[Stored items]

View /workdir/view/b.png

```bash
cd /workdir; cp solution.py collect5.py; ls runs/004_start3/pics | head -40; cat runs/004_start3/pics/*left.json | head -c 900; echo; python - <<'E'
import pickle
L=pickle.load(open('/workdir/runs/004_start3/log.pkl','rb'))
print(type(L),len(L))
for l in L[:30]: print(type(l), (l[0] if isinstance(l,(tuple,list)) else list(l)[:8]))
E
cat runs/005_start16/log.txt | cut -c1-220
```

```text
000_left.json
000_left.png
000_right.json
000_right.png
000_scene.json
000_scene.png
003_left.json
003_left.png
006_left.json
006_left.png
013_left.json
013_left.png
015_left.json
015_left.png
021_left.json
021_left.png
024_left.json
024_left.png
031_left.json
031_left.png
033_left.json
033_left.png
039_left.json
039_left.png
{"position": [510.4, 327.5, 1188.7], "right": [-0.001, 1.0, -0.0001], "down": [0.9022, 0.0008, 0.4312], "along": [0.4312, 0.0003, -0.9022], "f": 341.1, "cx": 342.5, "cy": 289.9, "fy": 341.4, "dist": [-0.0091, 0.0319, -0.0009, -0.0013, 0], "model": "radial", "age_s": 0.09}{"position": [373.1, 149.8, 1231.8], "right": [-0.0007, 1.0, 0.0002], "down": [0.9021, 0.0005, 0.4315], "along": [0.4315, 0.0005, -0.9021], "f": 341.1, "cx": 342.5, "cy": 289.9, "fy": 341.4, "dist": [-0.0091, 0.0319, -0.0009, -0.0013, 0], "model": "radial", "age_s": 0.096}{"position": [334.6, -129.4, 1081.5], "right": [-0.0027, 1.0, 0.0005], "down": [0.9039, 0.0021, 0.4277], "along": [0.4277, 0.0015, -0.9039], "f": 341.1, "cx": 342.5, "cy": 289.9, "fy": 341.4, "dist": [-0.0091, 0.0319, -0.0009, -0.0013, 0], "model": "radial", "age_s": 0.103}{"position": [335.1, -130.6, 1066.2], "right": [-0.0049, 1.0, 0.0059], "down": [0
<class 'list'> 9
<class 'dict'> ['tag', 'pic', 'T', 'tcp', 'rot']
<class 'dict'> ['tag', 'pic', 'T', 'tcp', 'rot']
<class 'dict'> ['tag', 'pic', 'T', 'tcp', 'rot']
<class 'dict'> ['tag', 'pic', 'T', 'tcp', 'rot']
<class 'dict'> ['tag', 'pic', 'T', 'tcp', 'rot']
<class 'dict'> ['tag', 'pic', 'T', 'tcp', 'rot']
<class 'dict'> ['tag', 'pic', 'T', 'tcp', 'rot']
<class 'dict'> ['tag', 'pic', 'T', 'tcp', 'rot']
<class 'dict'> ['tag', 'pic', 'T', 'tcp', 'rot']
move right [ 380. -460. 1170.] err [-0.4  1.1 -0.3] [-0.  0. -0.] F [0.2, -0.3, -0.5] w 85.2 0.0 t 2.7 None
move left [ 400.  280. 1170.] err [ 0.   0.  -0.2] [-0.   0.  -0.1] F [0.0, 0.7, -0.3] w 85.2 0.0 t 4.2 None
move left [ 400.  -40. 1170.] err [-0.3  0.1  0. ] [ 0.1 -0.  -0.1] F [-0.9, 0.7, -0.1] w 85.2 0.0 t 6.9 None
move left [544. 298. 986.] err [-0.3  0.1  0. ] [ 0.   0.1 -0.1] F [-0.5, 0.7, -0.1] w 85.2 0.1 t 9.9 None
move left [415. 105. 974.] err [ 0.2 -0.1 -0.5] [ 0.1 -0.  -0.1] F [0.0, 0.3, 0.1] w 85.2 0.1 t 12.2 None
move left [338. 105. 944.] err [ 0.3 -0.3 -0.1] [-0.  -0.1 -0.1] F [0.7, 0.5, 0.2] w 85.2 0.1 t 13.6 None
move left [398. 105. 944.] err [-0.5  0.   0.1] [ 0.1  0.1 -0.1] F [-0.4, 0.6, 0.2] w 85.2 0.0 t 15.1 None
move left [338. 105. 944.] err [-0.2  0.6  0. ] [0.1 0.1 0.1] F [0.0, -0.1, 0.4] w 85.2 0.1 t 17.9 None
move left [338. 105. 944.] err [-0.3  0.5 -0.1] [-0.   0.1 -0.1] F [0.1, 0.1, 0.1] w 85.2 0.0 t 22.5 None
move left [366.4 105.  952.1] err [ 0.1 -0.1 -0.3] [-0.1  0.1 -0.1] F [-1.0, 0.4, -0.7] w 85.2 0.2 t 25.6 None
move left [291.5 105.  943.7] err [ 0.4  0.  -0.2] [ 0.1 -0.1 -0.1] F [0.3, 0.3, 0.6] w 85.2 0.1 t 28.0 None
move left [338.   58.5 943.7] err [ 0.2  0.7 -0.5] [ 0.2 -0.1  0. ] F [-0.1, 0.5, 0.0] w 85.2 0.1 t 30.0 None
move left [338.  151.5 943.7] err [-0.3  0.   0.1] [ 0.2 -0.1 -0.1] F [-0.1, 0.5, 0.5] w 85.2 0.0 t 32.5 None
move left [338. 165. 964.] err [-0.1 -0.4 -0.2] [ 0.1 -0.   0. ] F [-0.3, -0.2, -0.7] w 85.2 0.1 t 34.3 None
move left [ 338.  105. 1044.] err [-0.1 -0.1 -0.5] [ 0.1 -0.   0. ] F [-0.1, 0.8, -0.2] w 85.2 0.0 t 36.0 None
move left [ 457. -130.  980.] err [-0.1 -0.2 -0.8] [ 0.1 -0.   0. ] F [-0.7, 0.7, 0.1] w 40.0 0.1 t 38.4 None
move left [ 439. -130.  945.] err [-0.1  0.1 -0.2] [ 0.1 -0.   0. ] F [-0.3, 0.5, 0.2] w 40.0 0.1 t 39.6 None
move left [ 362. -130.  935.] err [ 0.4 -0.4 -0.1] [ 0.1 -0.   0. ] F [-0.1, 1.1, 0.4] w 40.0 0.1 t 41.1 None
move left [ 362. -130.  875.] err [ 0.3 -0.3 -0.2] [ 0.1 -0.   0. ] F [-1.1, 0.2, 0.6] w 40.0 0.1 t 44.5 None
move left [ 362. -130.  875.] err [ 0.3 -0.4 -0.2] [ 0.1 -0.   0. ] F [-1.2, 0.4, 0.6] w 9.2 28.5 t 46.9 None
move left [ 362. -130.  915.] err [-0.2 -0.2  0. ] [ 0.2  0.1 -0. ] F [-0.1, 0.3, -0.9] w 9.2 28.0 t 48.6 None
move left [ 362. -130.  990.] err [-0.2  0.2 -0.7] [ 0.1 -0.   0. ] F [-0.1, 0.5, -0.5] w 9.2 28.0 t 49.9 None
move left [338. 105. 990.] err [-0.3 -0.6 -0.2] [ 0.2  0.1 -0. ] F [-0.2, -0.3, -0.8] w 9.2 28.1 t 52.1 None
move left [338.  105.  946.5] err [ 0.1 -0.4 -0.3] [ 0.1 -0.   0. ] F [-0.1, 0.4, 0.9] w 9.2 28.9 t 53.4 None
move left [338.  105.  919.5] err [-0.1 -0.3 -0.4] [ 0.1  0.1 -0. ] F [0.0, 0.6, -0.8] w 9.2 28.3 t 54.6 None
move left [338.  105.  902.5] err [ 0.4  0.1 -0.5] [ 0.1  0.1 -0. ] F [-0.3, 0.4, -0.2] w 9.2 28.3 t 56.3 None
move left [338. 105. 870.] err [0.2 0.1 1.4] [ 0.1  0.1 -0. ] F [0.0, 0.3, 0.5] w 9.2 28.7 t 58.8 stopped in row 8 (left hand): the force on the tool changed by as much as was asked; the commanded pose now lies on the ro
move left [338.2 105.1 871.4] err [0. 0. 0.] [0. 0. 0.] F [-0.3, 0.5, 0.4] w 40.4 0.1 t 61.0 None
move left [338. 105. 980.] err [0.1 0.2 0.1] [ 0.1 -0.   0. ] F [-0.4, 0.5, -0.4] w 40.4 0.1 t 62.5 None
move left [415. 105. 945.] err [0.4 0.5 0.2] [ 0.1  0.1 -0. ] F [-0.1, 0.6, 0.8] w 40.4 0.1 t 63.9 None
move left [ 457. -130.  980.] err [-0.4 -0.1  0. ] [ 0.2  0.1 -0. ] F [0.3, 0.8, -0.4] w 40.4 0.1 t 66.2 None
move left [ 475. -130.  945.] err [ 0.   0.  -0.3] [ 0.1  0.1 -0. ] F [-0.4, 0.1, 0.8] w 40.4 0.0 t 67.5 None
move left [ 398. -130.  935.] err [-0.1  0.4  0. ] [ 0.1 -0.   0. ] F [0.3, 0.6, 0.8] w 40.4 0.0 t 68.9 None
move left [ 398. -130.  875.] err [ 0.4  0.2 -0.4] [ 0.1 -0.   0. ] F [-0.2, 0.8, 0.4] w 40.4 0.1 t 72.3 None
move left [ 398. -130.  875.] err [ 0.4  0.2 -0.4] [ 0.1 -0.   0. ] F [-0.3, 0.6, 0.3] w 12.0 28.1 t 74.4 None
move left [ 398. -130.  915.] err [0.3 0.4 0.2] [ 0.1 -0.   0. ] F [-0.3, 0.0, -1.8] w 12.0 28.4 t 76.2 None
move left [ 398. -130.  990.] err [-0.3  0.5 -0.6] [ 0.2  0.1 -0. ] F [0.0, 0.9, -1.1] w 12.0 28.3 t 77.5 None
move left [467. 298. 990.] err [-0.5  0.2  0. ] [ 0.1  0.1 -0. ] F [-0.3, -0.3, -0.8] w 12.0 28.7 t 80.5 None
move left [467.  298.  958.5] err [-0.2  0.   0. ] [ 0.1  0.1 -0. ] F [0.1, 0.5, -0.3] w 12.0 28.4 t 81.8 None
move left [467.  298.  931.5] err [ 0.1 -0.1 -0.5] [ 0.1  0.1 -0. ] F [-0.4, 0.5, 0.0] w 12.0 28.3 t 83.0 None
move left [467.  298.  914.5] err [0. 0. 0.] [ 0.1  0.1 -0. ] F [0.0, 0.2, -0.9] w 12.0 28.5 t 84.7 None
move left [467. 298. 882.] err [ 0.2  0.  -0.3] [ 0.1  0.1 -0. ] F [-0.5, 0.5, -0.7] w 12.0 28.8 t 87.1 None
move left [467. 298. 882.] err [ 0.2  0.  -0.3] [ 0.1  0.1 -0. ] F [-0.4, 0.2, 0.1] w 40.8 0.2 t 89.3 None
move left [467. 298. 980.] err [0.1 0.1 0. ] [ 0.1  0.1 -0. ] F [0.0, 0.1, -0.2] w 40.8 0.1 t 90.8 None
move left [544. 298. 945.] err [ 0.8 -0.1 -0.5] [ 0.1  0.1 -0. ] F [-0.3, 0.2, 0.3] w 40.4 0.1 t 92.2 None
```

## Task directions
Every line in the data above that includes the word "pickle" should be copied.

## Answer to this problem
import pickle
L=pickle.load(open('/workdir/runs/004_start3/log.pkl','rb'))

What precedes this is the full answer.